Another goal of the project was accurate electron crystallography. In this area we demonstrated that with 3D ED we can obtain on nanocrystals the same accuracy and structure details that x-ray diffraction gets on microcrystals. We have shown that 3D ED is more sensitive to the absolute structure than x-ray diffraction and that it can also detect charge density effect and determine the ionization state of an atom in the crystal structure.
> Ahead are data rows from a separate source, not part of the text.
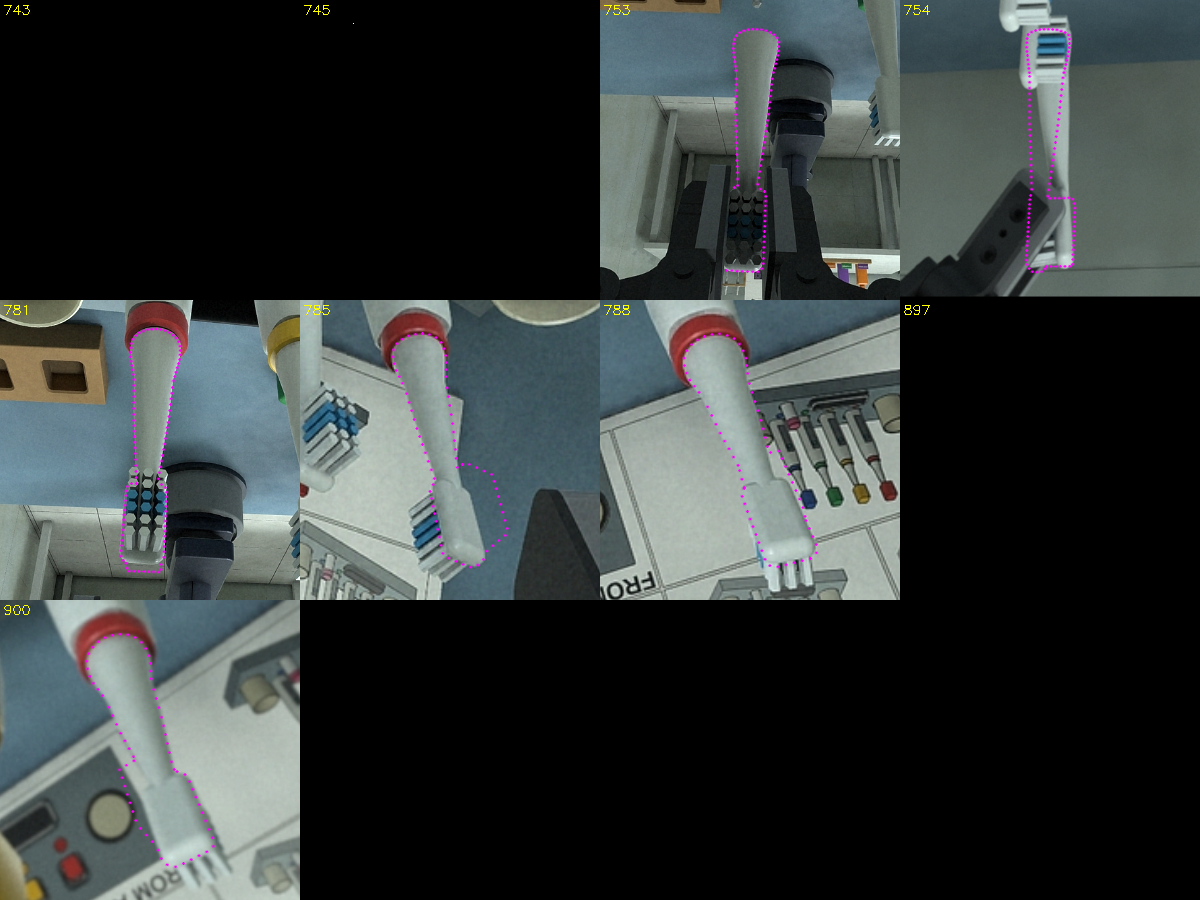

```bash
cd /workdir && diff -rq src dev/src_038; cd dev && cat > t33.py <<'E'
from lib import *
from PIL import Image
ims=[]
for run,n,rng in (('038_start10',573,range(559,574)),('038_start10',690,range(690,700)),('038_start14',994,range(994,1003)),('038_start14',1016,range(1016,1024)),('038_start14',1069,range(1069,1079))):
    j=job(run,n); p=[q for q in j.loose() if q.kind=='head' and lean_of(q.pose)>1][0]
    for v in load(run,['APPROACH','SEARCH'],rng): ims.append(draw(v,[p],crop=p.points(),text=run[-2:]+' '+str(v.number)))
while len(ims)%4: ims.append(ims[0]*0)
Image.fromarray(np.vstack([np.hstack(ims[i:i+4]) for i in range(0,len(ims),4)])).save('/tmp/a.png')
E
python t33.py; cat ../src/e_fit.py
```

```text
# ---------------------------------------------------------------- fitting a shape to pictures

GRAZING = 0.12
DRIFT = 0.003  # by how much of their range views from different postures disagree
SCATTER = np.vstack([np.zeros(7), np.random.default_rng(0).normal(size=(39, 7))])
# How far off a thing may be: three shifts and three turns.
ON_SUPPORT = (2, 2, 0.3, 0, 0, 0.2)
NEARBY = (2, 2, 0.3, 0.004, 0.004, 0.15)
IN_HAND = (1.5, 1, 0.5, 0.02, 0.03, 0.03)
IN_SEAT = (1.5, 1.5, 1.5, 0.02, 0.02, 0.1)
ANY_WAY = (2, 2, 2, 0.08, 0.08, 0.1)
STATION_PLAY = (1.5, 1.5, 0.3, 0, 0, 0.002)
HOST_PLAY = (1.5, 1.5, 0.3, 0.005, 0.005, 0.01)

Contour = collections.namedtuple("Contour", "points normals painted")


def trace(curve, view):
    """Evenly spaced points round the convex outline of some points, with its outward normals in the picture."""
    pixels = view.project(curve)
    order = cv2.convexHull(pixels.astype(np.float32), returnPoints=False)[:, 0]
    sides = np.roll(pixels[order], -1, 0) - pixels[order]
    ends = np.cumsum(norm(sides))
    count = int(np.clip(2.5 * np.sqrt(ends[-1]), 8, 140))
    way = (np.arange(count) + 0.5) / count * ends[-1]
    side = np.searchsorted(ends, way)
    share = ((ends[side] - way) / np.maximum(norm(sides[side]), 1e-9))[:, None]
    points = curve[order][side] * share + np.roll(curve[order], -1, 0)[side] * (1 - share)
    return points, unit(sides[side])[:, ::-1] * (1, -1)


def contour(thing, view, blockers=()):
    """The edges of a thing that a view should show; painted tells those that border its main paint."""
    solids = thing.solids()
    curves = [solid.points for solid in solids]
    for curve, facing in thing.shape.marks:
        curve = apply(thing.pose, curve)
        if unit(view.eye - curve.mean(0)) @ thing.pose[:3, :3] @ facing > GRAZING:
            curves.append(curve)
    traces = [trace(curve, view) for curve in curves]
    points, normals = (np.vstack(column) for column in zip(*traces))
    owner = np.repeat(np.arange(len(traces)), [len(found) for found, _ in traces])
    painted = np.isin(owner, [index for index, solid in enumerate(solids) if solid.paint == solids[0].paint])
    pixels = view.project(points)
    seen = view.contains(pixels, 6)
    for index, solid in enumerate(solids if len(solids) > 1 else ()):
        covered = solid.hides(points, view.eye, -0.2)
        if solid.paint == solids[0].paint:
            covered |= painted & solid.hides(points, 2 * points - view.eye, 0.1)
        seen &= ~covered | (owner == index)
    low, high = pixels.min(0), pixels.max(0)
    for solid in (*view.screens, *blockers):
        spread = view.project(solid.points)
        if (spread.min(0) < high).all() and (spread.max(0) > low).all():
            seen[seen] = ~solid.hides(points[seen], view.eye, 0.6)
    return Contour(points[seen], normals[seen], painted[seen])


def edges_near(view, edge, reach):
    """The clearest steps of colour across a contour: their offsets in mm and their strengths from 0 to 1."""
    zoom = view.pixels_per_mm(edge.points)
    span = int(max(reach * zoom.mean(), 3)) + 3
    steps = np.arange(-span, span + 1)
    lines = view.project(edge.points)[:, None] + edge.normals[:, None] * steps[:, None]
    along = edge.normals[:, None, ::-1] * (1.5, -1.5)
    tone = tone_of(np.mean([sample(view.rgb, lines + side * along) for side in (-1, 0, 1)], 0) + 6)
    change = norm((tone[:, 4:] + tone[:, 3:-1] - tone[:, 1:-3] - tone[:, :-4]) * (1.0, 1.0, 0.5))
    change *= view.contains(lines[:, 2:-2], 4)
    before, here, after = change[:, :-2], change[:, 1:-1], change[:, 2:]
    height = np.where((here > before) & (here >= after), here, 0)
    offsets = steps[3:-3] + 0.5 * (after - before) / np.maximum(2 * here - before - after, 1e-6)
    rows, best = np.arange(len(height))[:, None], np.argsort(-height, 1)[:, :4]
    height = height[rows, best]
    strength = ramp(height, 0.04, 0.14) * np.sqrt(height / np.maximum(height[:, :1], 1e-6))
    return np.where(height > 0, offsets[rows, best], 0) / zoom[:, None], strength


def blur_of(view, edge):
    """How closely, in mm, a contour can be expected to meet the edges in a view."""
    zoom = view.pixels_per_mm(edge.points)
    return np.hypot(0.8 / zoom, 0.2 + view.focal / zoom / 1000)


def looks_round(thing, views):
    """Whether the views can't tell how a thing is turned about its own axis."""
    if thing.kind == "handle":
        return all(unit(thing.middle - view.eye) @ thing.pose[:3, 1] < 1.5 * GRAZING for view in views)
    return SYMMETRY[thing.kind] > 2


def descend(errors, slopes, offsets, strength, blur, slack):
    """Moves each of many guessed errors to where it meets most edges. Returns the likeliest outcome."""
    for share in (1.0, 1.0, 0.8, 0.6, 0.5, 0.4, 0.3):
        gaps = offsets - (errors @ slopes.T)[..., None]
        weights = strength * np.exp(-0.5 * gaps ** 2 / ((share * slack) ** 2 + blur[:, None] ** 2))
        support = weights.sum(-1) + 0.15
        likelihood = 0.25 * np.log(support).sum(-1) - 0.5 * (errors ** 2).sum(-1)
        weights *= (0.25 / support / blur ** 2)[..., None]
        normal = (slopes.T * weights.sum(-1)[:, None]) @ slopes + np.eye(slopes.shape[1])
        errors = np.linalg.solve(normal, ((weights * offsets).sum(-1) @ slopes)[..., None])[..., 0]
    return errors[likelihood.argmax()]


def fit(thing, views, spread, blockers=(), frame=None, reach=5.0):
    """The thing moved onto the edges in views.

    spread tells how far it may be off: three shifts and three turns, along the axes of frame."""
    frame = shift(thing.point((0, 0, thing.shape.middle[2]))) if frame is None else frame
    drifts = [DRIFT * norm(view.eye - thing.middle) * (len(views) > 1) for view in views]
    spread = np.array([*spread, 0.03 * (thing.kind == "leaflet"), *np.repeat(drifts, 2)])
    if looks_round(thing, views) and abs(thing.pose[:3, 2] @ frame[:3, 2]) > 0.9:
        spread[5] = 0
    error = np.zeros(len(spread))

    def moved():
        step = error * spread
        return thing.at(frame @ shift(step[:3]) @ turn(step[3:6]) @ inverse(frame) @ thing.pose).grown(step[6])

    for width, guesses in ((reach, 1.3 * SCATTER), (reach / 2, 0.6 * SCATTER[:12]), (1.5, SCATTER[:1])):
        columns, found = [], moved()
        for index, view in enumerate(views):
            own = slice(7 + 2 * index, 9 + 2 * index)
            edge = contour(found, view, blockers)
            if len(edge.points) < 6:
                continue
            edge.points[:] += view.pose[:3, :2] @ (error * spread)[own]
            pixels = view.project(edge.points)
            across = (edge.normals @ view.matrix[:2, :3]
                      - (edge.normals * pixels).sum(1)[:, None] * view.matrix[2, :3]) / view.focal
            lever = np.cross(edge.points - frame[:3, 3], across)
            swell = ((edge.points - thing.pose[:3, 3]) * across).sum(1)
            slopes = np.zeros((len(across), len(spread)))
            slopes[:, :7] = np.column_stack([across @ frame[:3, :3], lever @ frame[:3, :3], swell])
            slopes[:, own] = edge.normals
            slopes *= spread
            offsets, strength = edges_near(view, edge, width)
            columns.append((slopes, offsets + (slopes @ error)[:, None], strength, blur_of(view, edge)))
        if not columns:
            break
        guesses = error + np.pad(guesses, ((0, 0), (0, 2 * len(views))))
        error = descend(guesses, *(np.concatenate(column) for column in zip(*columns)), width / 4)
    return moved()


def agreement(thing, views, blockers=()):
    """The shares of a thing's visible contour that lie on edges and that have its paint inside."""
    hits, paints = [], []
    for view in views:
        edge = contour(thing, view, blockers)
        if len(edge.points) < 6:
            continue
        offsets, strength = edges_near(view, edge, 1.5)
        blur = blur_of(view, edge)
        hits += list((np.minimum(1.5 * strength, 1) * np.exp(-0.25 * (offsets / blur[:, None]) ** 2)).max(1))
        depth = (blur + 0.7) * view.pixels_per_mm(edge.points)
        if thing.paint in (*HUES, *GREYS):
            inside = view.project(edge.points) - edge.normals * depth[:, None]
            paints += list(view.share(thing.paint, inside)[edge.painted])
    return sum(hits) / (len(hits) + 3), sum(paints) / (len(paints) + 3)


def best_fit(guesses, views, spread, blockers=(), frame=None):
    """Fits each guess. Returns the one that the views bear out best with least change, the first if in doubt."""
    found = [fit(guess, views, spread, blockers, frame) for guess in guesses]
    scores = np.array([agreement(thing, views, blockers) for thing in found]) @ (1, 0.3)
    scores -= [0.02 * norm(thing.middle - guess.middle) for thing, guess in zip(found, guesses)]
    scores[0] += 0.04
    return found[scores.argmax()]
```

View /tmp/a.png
Finally we approached the problem of when a crystal is so small or so disorder to lose its periodicity, becoming a nanomaterial or an amorphous. Analysis of nanoparticles with 3D ED testified that the minimum crystal size that can be studied with 3D ED can go down to 5nm and that the crystals, even if larger, at this scale can exhibit significant differences from one point to another. If the sample is amorphous electron diffraction can still deliver important structure information using pair distribution function analysis. With respect to x-ray diffraction electron diffraction has a higher spatial resolution and we demonstrated how it can be used to distinguish different amorphous phases intergrown at the nanoscale.
The results of our project allow to foresee a bright future for electron diffraction in material science. For sure the most important step we did was automation. This has demonstrated that the method has a great potential to enter production control pipelines in chemistry and pharmaceutical industries. The unexpected entrance of AI into the project as a way to distinguish crystals in unsupervised crystal search or for phasing diffraction and high resolution imaging of proteins testifies how its wide application to electron diffraction and crystallography in general will be the next development. Another area of strong expansion will be in-situ experiments. During the project we have been able to observe in-situ activation of nanocrystalline MOFs with direct detection of the emptying of the channels, however effective experimental procedures for collecting 3D ED in liquid or in other in-situ environments are still lacking.